Потом меня отвели в комнату и в грубой форме сказали раздеться догола. Дежурная сотрудница, которая осматривала моё тело, сказала мне присесть три раза. Я сказала ей, что у меня месячные и что мне бы хотелось хотя бы трусы надеть. Тогда она сказала присесть пять раз. Слава богу, я не хотела ни пить, ни есть, и никаких лишних жидкостей из меня не выходило. После этого она разрешила одеться и даже взять прокладки. У меня с собой было две пачки, и я оказалась самой классной в камере: средства гигиены были только у меня.
Потом меня поместили в четырёхместную камеру, где я была тридцать пятой. Там не было ни одной женщины, которая хоть как-то была связана с митингами: одна возложила цветы на площади, её скрутили в переходе. Другая забыла сумку в такси и пошла писать заявление, а её отправили в изолятор. Третья парковала машину, после чего её затащили в автозак. Четвёртая просто мимо ехала на велосипеде. С нами в камере была женщина с белой горячкой. Девочки ещё до моего прихода пытались вызвать дежурного, но когда он пришёл, он пихнул эту женщину со всей силы так, что она разбила голову. Нам бросили бинты. Когда нас вывели подписать документы, у этой женщины случилось мочеиспускание. Потом нас вернули туда — и в камере с закрытыми окнами и специфическим запахом мы ждали решения, освободят нас сегодня или нет.

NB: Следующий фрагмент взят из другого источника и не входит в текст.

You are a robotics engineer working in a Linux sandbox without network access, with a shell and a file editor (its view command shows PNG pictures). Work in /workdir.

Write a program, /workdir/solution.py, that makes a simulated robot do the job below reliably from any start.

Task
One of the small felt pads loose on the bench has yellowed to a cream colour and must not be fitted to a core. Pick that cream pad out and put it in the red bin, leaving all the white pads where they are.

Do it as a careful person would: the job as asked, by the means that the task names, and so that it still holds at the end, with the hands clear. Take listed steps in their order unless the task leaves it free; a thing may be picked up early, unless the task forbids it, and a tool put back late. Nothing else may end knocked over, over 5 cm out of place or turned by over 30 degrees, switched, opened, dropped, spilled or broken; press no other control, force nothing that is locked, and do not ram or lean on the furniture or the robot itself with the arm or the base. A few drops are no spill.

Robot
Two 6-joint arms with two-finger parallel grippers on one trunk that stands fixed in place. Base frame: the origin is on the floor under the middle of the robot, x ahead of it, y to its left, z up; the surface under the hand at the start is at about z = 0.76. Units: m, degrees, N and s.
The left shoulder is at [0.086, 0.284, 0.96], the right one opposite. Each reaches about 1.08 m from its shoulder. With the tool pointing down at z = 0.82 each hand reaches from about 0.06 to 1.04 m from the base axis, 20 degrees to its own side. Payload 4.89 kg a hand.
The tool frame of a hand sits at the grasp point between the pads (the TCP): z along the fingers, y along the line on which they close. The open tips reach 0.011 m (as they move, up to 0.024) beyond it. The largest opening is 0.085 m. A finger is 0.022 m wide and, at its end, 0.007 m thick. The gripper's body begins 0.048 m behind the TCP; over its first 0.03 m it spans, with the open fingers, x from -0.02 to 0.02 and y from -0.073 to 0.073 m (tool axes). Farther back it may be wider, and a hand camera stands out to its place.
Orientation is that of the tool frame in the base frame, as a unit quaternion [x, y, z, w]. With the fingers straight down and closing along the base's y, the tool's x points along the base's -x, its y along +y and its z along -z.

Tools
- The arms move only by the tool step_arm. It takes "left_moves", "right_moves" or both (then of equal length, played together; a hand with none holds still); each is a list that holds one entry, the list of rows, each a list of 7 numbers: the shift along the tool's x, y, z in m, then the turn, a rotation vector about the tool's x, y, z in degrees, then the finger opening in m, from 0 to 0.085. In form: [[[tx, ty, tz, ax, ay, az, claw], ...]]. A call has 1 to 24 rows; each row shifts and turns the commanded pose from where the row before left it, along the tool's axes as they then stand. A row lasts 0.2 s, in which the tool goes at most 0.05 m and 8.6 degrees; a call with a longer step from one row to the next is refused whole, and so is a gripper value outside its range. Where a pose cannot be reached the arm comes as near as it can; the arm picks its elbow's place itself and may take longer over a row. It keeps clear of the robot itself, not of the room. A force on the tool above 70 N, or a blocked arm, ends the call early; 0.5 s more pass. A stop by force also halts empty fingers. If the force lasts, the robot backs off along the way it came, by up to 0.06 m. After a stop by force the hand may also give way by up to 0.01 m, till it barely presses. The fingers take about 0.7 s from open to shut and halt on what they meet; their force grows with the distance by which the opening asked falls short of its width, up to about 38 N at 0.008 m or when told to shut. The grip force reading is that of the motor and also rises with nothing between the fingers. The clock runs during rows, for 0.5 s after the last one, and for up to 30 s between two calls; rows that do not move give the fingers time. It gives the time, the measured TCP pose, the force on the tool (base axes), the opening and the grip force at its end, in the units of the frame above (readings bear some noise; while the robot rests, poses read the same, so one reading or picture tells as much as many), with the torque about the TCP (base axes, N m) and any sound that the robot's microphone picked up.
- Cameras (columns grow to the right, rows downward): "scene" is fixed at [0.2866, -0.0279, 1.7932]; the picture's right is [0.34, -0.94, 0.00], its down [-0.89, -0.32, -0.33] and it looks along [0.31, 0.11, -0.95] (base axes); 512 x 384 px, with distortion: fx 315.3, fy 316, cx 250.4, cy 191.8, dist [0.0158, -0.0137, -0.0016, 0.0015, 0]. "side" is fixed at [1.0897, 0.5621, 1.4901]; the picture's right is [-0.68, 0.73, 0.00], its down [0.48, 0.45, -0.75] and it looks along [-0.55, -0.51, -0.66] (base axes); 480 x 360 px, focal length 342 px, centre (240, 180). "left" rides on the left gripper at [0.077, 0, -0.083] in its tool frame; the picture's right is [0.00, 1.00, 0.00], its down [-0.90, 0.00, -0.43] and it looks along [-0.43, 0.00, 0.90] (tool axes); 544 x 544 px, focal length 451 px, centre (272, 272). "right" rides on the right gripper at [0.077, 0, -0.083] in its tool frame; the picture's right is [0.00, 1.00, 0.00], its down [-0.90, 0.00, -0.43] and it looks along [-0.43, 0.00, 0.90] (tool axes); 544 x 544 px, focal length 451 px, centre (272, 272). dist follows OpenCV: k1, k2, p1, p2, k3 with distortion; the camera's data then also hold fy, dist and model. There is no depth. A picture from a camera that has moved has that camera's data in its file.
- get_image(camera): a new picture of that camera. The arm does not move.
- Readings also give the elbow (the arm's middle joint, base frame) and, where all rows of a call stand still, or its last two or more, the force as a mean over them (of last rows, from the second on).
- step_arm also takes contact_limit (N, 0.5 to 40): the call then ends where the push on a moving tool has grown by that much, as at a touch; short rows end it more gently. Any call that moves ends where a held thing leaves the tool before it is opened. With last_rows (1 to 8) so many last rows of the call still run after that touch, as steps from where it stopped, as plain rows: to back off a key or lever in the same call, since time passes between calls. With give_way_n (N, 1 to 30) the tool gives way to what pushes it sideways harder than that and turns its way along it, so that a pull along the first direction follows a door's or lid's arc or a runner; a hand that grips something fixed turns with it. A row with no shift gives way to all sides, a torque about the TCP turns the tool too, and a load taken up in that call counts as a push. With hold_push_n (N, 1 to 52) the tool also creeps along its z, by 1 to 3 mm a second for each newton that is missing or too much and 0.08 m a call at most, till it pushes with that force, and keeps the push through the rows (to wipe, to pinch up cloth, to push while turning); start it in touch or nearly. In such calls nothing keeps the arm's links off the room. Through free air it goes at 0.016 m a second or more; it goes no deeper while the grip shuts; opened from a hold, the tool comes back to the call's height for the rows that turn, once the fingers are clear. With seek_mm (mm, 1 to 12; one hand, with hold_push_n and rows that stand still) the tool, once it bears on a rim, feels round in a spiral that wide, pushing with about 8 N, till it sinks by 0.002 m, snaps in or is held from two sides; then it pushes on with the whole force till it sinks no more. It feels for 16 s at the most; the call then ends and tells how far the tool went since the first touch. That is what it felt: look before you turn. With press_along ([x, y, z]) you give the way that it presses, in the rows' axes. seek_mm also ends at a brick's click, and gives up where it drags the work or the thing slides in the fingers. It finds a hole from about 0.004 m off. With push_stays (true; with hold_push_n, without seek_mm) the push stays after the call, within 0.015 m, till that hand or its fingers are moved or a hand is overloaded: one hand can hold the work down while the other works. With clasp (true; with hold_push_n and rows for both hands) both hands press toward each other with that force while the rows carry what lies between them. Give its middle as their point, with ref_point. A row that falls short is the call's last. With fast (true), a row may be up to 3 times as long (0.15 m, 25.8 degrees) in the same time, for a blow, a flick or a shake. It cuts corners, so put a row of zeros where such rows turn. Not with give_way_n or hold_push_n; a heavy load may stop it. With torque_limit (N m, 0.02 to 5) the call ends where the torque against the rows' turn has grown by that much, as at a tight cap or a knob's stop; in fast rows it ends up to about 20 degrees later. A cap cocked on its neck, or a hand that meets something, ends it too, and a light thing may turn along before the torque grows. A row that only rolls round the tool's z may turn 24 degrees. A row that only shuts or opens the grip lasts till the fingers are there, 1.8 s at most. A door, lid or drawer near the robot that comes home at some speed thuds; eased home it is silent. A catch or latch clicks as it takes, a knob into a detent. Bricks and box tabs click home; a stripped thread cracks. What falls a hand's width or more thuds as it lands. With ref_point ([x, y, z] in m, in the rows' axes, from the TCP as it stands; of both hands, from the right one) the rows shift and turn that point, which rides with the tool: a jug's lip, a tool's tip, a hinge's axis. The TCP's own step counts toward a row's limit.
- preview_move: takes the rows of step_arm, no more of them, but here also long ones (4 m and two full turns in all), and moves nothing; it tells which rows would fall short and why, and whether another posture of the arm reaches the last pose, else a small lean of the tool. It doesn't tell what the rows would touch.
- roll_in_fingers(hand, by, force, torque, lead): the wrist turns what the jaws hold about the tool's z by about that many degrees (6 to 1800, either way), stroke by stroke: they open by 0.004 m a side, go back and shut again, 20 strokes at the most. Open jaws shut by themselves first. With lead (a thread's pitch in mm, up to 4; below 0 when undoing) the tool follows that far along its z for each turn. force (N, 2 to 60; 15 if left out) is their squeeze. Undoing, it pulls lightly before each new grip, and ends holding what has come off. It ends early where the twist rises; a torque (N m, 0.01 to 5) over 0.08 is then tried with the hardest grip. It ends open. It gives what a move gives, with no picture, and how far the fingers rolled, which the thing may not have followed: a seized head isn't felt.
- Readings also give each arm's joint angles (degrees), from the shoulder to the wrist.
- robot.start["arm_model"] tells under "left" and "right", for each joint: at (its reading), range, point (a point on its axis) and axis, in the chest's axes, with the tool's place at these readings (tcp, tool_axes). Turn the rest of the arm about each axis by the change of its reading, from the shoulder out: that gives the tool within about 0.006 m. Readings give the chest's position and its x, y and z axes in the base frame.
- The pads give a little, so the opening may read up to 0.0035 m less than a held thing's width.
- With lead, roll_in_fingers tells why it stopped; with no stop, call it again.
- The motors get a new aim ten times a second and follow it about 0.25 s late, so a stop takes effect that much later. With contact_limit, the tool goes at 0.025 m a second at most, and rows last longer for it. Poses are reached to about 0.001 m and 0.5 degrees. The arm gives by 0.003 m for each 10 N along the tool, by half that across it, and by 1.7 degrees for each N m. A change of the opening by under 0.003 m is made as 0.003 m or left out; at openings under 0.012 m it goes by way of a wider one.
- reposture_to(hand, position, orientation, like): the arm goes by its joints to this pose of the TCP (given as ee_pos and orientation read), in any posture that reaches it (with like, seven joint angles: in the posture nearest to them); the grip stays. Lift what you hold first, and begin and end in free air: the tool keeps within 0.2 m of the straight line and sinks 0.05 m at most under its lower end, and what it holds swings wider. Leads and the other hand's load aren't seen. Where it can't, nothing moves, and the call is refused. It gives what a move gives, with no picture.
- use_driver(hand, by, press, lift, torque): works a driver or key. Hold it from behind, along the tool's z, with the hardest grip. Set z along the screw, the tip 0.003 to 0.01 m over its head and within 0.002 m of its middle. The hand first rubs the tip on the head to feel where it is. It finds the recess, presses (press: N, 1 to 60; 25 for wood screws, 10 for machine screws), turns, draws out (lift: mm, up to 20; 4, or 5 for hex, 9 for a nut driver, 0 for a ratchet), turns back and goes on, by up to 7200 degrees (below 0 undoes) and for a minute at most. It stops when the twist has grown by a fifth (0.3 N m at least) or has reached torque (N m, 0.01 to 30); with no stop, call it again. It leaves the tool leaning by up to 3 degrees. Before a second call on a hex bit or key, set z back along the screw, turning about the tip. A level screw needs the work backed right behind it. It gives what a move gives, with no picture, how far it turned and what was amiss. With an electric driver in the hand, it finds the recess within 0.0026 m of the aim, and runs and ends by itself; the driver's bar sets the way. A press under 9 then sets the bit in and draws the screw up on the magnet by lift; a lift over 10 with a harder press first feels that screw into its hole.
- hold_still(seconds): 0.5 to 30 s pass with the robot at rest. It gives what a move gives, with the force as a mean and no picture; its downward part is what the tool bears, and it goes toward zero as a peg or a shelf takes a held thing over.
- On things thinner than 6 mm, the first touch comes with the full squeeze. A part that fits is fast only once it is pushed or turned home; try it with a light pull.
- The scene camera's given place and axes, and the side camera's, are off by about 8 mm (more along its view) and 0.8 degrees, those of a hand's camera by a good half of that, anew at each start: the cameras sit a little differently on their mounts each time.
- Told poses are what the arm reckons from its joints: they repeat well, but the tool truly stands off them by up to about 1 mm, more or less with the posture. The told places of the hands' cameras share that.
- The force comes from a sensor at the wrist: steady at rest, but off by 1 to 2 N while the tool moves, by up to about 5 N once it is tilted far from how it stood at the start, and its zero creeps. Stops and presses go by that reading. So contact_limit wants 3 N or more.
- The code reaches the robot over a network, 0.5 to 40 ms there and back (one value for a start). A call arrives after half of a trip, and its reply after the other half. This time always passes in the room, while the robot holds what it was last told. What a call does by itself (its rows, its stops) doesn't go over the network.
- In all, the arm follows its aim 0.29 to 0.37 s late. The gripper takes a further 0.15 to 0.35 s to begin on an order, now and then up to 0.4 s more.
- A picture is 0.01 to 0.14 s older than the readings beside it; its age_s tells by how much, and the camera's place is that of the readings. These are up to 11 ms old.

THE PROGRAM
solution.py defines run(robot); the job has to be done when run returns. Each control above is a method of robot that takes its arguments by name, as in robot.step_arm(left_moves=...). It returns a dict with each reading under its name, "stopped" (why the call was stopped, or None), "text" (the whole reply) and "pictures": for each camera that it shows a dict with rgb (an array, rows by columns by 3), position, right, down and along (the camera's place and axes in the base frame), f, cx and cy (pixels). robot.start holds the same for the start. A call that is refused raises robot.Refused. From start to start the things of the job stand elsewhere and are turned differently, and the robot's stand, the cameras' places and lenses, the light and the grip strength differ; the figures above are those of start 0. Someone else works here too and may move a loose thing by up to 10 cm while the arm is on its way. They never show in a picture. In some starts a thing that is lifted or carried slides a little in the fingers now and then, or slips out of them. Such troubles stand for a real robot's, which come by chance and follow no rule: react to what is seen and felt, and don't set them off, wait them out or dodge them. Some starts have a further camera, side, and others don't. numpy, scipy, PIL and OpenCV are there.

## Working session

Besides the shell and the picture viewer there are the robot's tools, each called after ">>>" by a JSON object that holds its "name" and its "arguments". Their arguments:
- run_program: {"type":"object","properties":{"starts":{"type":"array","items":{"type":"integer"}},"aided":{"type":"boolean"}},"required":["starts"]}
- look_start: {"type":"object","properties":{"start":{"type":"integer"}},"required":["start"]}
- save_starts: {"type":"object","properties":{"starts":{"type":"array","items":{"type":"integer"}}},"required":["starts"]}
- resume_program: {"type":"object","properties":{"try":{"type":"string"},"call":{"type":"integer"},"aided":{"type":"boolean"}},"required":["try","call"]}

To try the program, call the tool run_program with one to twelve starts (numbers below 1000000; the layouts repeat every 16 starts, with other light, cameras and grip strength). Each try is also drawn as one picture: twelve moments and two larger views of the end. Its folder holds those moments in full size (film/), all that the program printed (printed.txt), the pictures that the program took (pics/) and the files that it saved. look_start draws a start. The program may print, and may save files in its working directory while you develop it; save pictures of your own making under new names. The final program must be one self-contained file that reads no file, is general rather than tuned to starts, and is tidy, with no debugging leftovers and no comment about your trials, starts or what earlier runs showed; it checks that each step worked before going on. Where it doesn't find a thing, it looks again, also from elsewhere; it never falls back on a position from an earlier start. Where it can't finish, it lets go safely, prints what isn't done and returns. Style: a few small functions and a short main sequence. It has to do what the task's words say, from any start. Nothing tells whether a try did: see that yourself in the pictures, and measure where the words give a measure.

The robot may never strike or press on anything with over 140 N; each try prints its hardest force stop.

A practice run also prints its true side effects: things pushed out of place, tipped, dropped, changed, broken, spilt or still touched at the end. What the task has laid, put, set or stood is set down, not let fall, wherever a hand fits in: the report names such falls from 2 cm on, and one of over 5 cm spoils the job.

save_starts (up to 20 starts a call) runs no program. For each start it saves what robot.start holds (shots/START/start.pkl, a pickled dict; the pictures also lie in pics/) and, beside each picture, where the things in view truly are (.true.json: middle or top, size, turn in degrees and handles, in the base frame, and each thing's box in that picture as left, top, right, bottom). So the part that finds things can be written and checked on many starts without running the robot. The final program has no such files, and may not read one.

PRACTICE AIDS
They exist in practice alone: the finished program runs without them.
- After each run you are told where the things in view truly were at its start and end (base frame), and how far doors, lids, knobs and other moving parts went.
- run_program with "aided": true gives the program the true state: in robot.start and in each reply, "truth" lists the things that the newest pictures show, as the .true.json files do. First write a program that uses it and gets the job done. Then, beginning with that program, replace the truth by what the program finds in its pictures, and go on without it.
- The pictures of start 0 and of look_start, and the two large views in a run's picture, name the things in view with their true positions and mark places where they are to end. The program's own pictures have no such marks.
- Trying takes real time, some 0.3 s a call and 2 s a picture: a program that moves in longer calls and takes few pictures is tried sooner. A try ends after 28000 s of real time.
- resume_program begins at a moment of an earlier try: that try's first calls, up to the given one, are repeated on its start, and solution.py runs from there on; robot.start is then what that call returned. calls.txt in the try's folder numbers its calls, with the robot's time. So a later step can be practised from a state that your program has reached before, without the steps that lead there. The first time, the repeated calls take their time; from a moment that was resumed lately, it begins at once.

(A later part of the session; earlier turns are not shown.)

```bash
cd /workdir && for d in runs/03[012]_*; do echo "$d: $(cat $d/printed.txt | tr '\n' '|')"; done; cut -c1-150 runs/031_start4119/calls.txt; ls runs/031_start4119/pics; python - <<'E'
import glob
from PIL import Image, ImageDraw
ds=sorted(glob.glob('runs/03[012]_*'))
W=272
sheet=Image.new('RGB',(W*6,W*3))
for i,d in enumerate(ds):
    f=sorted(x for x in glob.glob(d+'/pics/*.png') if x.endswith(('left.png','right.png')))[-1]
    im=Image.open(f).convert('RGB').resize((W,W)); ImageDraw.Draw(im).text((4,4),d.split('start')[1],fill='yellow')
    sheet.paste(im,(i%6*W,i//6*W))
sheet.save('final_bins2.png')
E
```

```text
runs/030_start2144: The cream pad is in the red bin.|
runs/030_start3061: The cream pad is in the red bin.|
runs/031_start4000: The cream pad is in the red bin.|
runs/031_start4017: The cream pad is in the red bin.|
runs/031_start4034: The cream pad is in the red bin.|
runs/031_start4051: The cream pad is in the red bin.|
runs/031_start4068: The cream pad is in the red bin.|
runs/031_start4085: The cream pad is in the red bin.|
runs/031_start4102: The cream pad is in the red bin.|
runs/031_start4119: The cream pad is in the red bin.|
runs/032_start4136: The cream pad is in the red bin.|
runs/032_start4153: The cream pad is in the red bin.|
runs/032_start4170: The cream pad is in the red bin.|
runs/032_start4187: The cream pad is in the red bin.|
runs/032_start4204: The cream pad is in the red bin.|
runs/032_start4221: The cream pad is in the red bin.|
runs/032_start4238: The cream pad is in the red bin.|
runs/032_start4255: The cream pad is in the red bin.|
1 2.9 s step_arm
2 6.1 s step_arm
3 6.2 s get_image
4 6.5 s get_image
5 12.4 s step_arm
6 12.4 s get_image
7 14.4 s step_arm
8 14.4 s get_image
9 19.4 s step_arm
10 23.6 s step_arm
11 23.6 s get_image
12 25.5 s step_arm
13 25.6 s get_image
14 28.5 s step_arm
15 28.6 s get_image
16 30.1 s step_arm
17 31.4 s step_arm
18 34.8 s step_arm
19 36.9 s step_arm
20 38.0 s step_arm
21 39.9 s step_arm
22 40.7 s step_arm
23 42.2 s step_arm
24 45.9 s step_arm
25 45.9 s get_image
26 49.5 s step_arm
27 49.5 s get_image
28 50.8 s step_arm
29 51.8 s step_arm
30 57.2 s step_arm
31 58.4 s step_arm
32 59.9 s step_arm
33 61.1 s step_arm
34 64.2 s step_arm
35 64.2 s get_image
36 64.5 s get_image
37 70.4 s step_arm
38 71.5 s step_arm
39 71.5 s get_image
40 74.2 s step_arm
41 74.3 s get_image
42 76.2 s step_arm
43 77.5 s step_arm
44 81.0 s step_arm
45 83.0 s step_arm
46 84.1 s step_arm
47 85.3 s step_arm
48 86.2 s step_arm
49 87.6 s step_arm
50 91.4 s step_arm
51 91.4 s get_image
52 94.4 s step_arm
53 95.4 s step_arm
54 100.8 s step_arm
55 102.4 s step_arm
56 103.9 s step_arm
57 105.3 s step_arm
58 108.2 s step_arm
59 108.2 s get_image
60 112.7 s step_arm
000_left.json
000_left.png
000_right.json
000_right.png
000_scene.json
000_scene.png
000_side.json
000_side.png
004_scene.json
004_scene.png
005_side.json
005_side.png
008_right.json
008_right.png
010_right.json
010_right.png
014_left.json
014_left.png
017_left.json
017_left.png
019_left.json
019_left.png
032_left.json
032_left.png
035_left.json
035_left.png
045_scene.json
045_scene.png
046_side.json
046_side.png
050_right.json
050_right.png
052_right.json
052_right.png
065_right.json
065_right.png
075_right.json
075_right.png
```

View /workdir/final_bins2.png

Нас долго фотографировали, мы всё время стояли лицом к спине и постоянно чего-то ждали. Потом нам предложили подписать документы о том, что мы раскаиваемся в содеянном. В итоге нам принесли предупреждения, что если попадёмся ещё раз, то нам светит куча уголовных статей. Потом началась феерия с раздачей вещей. Телефоны не вернули никому. Сотрудники говорили, чтобы мы ничего не спрашивали: «Если у кого-то есть вопросы, то он сейчас вернётся в камеру. Остальные съёбы***т на **й». Поскольку меня привезли отдельно, то я чётко знала, где мои вещи. Сумку мне мою вернули, и нас начали выпускать на свободу.
На улице нас уже ждали волонтёры. В общей сложности я провела в РОВД и в изоляторе почти двое суток. Я первый раз за это время расплакалась, когда мне дали позвонить маме. Другой волонтёр дал мне бутилированной воды, бутербродов, фруктов и отвёз домой.
Про дальнейшие действия
Сейчас я решила уехать из города и скрыться. Я сменила все пароли от социальных сетей и заблокировала сим-карту, банковские карты. Когда я вышла, я думала: «Ну ладно, били. Подумаешь, оскорбляли». Мне повезло больше остальных, потому что у меня не было кровавых гематом. Есть девчонки и мальчишки, которых насиловали дубинками. И я думала, что переварю это, ведь кому-то было хуже. Но психологи мне сказали, что факт угроз — это уже плохо, не говоря о пытках.
Судиться на этом этапе я ни с кем не собираюсь, потому что понимаю, что сейчас никого не накажут. Но мне важно, чтобы о том, что творится в Беларуси, знало как можно больше людей. Много людей пропало без вести, других необоснованно уже судят по уголовным статьям. Сейчас спасает беларуский юмор: в камере с девчонками шутили, что у нас будет сходка «Отсидели на Окрестина — 2020». Но пока у власти остаётся тот самый человек, я боюсь, что у нас будут новые репрессии. Я не питаю никаких иллюзий на этот счёт.
Сейчас я хочу привлечь айтишников и создать приложение, которое бы оповещало близких в таких случаях, как мой. В будущем, я уверена, такое приложение будет нужно по всему миру. Сейчас я помогаю в инстаграме другим ребятам и отправляю им правила, как нужно очищать телефон. В моём случае это не спровоцировало силовиков на ненависть. Надеюсь, что в ближайшее время мне удастся почувствовать себя хотя бы в безопасности. За это лето я сильно загорела, у меня осталась белая полоска на руке от часов — так что менять свою гражданскую позицию я в любом случае не буду.